E meu marido disse apenas:
«Até que enfim. Espero que você se recupere rápido, porque está difícil para mim sozinho.»
E naquele momento foi como se algo tivesse morrido dentro de mim.
De repente, pela primeira vez em quarenta anos, olhei para o meu próprio marido com olhos de estranha.
E entendi uma coisa terrível.
Passei a vida inteira amando um homem para quem pouco importava se eu estava viva ou não.
E um velho cão, que um dia foi abandonado e traído por outras pessoas, acabou sendo o único que realmente esperava pela minha volta.
Dois meses depois, pedi o divórcio.
Meu marido nem sequer tentou me impedir. Apenas deu um sorriso de desdém:
«Na sua idade, já é tarde demais para mudar qualquer coisa.»
E eu, pela primeira vez em muitos anos, me senti viva.
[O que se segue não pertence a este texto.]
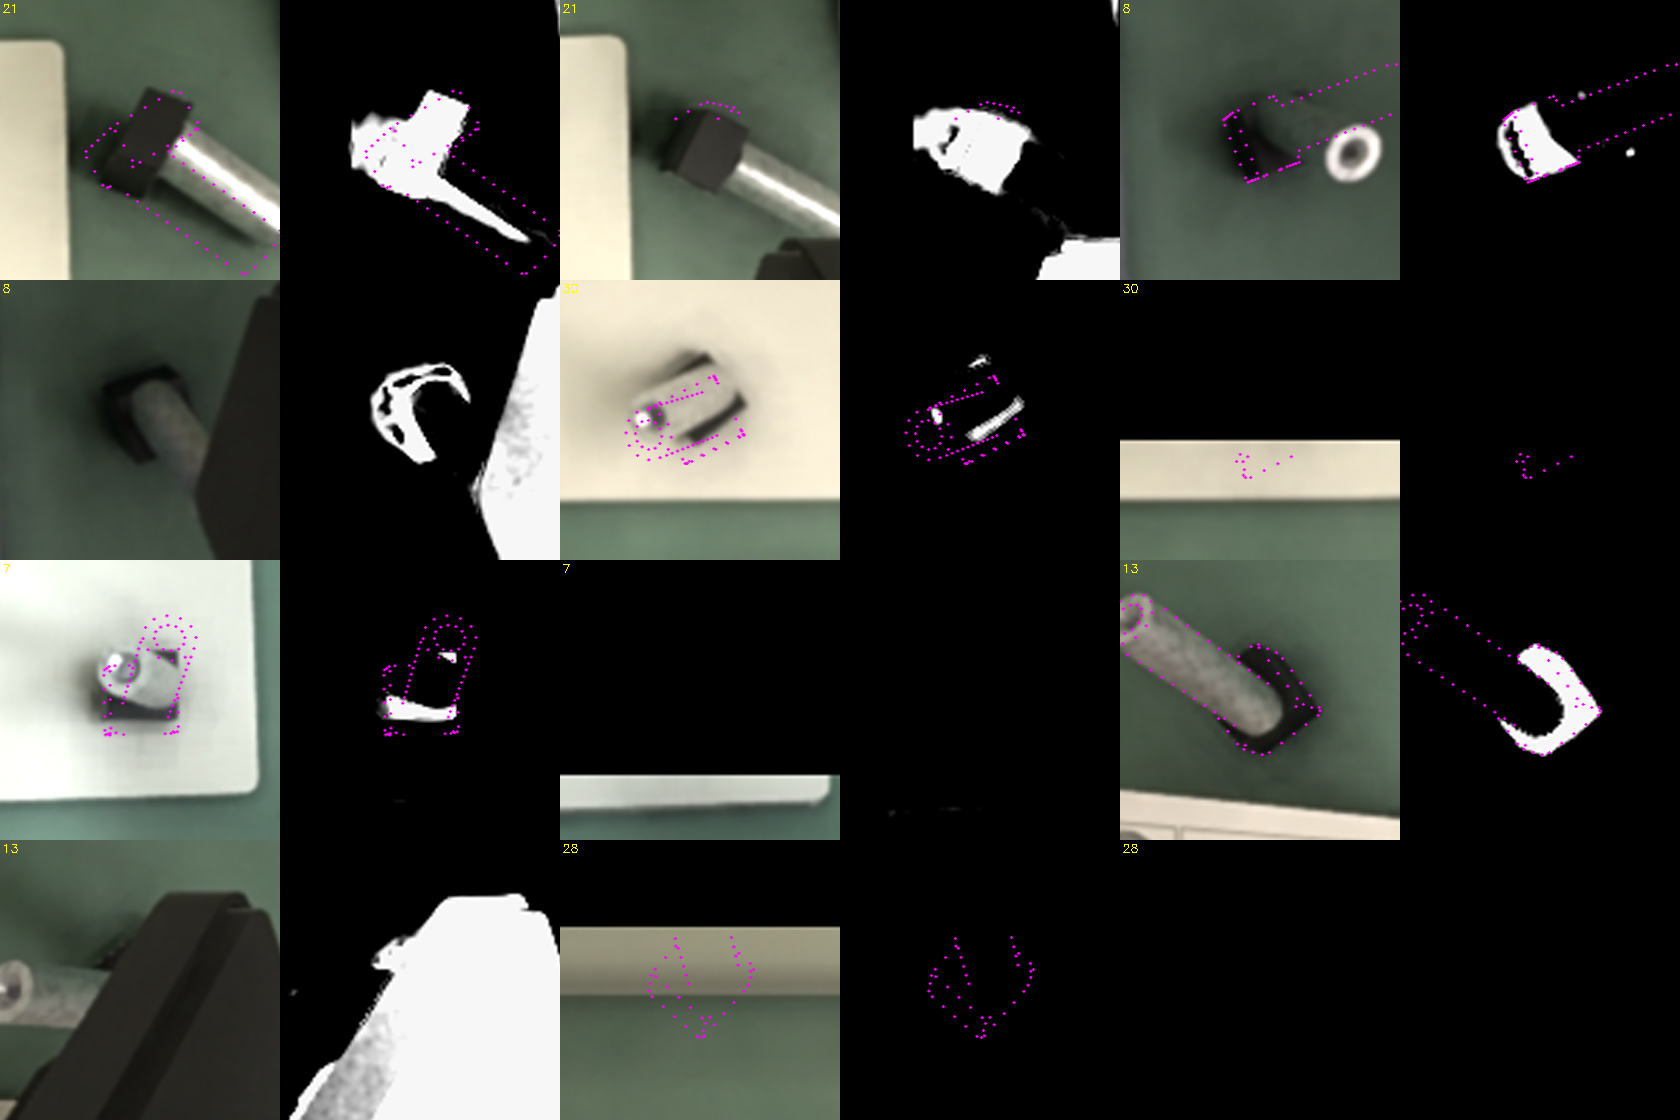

Agora vivemos só eu e Barney. Ele já está bem velhinho. Às vezes respira com dificuldade à noite, anda mal, mas mesmo assim vai cambaleando atrás de mim pelo apartamento, como se tivesse medo de me perder de novo.
E sabe... depois de tudo o que aconteceu, penso cada vez mais: talvez o amor verdadeiro não sejam palavras grandiosas nem os anos vividos juntos. Talvez o amor verdadeiro seja quem fica ao seu lado quando você já não pode oferecer nada em troca.